Compressible materials, such as Styrofoam and balsa wood, have the unique property of changing their volume when subjected to pressure, while maintaining their mass. This physical characteristic is essential in scenarios where materials need to be reshaped or fitted into different spaces without altering their foundational weight.
Compressibility refers to the ability of a material to experience a change in volume under pressure. This can be observed when squeezing a sponge or foam rubber, which reduce their size but do not lose any of their material substance.
In the context of our exercise, compressing a cube means decreasing its side lengths while the amount of material (its mass) remains the same. If we keep the mass of the material constant, any change in volume due to compression will result in a change in density. This is because density is calculated as mass divided by volume. So, when the volume decreases due to compression, the density increases, assuming mass conservation.

Calculating volume, especially for simple shapes like cubes, is straightforward. For a cube with side length, the volume is given by the formula:

• Volume = side length × side length × side length
• Or, mathematically: Volume = \( L^3 \)

When compressing a cube's side length to half, each side becomes \( \frac{L}{2} \).

• Thus, the new volume is \( \left(\frac{L}{2}\right)^3 = \frac{L^3}{8} \)
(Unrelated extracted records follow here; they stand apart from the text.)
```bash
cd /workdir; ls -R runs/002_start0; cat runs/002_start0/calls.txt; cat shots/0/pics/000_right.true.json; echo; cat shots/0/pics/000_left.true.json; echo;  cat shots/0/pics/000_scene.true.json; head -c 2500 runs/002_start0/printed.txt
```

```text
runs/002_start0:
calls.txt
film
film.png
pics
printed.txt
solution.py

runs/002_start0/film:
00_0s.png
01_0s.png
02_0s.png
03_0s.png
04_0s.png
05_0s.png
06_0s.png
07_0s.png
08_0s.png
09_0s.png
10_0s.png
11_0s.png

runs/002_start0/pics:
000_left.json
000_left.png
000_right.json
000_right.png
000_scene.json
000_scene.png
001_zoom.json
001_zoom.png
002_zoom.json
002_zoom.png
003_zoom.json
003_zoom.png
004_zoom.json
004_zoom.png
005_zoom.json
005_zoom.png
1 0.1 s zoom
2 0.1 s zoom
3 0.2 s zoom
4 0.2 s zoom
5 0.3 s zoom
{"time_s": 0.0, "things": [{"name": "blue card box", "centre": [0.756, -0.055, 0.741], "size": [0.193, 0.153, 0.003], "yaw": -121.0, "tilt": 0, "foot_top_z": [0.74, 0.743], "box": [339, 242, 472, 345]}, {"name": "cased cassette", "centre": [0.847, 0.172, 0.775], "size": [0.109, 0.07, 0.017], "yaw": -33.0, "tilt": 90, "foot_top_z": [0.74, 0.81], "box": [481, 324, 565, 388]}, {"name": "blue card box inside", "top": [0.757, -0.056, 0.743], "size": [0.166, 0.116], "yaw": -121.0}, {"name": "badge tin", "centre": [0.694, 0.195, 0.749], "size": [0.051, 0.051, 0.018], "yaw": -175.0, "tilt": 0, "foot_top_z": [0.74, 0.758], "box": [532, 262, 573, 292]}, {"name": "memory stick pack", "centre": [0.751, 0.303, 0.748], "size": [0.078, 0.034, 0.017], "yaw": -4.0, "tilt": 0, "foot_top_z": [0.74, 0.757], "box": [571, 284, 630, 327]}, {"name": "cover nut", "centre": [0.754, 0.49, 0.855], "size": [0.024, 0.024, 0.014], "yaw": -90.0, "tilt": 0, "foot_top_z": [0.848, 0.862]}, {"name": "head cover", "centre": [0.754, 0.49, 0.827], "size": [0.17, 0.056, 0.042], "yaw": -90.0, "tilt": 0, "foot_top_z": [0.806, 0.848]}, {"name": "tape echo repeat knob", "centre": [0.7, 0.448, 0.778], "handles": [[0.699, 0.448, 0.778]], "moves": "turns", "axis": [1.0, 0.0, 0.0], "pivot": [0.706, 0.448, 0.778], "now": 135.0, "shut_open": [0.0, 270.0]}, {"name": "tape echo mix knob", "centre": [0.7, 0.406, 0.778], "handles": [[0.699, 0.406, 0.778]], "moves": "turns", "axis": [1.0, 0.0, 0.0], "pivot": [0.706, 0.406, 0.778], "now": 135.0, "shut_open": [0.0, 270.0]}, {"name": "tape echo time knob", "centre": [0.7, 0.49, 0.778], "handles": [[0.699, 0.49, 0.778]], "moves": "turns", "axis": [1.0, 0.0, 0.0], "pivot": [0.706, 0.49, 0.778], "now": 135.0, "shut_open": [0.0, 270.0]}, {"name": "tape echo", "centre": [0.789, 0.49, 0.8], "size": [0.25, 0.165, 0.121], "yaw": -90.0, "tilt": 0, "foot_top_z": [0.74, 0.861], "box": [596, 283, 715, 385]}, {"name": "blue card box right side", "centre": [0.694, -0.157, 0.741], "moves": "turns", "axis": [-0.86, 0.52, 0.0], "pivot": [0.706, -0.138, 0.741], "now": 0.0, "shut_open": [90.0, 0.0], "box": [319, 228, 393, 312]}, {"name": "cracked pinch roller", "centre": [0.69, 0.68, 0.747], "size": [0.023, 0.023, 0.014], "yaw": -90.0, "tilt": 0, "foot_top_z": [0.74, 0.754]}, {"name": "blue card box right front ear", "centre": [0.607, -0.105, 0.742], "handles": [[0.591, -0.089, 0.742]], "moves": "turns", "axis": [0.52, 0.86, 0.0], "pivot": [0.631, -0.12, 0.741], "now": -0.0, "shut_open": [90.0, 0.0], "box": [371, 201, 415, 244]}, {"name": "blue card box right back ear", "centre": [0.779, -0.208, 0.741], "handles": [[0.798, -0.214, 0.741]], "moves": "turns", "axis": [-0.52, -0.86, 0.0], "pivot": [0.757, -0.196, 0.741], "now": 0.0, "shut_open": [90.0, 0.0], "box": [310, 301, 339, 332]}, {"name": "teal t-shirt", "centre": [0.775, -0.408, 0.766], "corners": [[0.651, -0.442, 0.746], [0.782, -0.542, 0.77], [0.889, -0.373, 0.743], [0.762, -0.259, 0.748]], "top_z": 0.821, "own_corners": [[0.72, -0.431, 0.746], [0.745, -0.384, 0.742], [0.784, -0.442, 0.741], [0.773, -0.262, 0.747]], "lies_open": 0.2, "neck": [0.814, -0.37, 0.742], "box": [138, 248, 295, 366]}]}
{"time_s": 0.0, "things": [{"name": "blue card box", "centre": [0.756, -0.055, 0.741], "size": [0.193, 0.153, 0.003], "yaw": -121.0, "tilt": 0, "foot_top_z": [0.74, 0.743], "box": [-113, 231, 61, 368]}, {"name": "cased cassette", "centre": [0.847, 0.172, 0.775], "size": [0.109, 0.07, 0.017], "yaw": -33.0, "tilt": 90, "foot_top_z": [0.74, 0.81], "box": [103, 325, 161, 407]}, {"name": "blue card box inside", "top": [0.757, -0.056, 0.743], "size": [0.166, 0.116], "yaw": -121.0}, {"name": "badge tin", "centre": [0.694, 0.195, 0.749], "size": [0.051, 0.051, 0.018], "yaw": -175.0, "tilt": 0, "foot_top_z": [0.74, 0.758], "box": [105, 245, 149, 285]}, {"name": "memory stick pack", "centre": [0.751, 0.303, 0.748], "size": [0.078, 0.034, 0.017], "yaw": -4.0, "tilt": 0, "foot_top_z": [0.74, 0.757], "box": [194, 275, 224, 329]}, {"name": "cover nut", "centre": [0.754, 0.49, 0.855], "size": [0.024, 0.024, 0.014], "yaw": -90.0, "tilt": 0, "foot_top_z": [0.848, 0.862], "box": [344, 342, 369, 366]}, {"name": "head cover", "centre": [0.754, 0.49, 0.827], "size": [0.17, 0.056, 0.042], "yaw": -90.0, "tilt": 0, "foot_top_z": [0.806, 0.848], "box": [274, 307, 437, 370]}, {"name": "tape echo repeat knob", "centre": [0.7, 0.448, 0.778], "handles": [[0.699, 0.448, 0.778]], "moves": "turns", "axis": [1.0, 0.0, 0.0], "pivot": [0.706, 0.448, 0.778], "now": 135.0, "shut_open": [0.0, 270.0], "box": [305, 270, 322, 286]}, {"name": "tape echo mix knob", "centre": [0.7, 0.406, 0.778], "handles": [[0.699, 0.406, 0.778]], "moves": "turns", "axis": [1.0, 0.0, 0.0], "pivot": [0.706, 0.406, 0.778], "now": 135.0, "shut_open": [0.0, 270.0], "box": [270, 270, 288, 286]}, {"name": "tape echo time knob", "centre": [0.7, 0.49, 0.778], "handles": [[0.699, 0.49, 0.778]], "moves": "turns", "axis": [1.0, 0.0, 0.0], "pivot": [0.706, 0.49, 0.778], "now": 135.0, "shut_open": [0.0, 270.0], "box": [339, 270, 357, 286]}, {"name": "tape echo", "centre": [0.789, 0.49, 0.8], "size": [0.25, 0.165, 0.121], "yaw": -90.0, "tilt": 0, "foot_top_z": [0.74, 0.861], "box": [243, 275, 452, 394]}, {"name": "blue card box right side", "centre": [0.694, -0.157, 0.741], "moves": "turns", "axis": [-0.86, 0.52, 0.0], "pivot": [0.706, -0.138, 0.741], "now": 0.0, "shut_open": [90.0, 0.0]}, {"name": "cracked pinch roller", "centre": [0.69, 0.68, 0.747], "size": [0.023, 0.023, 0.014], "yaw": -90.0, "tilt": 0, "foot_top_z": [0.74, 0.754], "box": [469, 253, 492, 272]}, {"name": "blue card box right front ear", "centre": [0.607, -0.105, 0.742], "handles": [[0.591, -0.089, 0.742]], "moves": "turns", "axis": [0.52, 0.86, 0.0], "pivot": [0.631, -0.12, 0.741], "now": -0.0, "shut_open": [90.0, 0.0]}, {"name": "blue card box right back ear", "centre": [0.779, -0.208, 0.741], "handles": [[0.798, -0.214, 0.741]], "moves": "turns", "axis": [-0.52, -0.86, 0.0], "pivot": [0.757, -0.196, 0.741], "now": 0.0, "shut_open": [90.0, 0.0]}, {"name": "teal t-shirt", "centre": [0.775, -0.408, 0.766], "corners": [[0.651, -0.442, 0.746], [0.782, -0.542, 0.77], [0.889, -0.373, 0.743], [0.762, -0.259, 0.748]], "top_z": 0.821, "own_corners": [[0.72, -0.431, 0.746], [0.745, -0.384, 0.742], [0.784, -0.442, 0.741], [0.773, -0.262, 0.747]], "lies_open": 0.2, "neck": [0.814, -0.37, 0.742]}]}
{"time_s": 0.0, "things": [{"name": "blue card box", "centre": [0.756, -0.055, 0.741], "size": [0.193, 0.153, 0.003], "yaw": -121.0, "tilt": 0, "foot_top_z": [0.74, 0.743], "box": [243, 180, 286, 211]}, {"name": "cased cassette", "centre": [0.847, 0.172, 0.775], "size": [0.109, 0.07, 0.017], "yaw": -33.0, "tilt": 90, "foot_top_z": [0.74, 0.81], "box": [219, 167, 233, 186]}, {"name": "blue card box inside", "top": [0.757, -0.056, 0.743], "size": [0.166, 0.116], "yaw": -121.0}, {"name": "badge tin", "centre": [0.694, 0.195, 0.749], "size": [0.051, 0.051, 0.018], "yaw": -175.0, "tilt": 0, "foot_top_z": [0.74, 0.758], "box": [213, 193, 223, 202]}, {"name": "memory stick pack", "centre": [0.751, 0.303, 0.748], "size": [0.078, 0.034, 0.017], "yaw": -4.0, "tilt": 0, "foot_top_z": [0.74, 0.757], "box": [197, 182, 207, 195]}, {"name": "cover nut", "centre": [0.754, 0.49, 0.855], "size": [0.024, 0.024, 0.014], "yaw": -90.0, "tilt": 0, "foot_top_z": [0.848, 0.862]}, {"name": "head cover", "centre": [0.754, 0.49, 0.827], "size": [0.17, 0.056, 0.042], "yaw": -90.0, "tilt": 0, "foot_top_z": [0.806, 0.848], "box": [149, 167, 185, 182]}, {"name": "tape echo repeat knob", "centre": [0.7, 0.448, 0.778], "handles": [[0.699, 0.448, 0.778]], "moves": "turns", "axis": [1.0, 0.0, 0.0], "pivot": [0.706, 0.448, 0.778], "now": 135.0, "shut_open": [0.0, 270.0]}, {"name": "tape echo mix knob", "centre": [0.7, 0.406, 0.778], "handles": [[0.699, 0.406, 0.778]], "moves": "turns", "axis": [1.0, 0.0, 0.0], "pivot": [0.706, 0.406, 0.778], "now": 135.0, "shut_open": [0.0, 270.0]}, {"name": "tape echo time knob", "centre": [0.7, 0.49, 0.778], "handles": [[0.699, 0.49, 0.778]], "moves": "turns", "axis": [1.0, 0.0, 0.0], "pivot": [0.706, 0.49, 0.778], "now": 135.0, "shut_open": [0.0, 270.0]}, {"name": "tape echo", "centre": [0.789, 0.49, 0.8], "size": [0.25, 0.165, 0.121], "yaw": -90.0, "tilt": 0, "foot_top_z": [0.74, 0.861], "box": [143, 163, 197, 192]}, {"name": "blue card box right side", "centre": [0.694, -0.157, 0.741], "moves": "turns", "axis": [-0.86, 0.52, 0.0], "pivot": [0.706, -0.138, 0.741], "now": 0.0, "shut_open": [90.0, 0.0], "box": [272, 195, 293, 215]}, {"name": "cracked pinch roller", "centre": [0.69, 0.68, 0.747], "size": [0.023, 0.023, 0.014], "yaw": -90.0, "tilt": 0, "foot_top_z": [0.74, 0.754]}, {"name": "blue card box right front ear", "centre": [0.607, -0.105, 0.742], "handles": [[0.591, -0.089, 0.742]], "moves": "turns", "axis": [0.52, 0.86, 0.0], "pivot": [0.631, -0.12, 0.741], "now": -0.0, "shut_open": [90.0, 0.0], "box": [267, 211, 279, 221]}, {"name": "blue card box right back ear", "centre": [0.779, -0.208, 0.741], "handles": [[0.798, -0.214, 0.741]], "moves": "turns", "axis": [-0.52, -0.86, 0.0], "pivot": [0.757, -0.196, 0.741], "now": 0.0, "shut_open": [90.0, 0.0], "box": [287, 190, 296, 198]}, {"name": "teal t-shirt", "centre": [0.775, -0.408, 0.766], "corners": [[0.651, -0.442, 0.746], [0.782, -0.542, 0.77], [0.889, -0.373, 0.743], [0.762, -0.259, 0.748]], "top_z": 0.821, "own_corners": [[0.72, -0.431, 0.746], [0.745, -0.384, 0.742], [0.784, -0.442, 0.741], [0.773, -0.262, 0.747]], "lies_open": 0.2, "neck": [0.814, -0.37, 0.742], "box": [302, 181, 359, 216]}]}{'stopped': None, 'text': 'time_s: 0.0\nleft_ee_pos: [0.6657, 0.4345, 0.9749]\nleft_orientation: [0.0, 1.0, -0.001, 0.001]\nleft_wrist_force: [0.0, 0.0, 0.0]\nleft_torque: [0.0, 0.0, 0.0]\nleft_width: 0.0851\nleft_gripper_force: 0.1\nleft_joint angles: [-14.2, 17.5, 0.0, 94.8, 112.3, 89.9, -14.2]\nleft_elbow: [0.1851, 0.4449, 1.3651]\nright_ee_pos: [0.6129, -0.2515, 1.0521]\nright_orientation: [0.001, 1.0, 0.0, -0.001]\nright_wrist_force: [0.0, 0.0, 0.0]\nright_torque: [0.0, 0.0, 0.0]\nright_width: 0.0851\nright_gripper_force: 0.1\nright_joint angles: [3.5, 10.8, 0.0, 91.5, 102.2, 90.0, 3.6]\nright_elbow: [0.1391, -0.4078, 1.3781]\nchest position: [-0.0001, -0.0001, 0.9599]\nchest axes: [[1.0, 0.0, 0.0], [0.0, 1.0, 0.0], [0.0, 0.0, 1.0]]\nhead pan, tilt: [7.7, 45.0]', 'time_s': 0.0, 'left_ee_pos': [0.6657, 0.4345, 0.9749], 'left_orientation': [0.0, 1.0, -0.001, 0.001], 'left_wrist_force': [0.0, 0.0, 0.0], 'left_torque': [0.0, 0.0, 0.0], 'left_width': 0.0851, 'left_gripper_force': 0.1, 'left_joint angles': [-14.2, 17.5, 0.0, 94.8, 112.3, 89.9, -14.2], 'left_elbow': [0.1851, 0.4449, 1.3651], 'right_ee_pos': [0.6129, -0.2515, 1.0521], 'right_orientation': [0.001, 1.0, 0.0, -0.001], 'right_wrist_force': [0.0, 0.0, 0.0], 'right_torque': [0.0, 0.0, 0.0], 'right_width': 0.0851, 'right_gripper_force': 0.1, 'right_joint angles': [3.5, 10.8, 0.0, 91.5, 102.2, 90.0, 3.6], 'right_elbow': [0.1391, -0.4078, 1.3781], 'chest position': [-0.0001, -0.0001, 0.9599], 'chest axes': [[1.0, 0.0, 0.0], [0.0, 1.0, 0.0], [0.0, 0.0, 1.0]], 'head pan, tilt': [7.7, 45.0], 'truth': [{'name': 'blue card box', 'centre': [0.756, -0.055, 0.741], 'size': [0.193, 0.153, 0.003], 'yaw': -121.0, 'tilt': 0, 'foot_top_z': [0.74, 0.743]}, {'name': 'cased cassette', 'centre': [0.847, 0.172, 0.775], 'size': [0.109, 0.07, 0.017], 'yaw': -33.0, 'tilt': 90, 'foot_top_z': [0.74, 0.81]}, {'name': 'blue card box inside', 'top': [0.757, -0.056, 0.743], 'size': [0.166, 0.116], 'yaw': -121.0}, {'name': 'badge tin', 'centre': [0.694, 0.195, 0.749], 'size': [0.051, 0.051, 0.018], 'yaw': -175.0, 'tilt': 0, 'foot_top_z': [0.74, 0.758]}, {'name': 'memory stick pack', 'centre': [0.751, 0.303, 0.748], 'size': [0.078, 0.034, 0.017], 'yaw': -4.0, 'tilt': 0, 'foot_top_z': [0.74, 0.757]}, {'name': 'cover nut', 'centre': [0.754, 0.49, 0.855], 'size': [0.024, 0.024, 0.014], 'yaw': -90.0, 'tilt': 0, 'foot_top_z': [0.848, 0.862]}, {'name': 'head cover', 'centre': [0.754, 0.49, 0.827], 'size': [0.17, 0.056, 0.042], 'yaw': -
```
The decrease in volume demonstrates how shape modification (without mass loss) affects the density. Understanding volume calculation is critical, as it directly influences how we perceive and measure density in physical science and engineering.
In the example above, compressing the object led to its volume being reduced by a factor of eight. This calculation helps us derive the new density values when compressible materials alter their shape.

Mass conservation is a foundational principle in physics, stating that mass cannot be created or destroyed within an isolated system, only rearranged. In our exercise, the mass of the compressible material remains unchanged, even when its volume changes.
Maintaining constant mass is essential when calculating changes in other properties, such as density. Density is defined as mass divided by volume (\( \rho = \frac{mass}{volume} \)). Therefore, if the volume of an object decreases while its mass remains constant, the density increases proportionally.
For instance:

• Before compression, the cube’s mass is \( \rho L^3 \)
• Post-compression the mass remains the same, but the volume changes to \( \frac{L^3}{8} \).
• Therefore, the new density is calculated as: \( 8\rho \), showing that density has increased eight-fold.

This principle ensures that changes in volume due to external forces will adjust the object's density accordingly while preserving the total mass, a critical understanding in many scientific applications.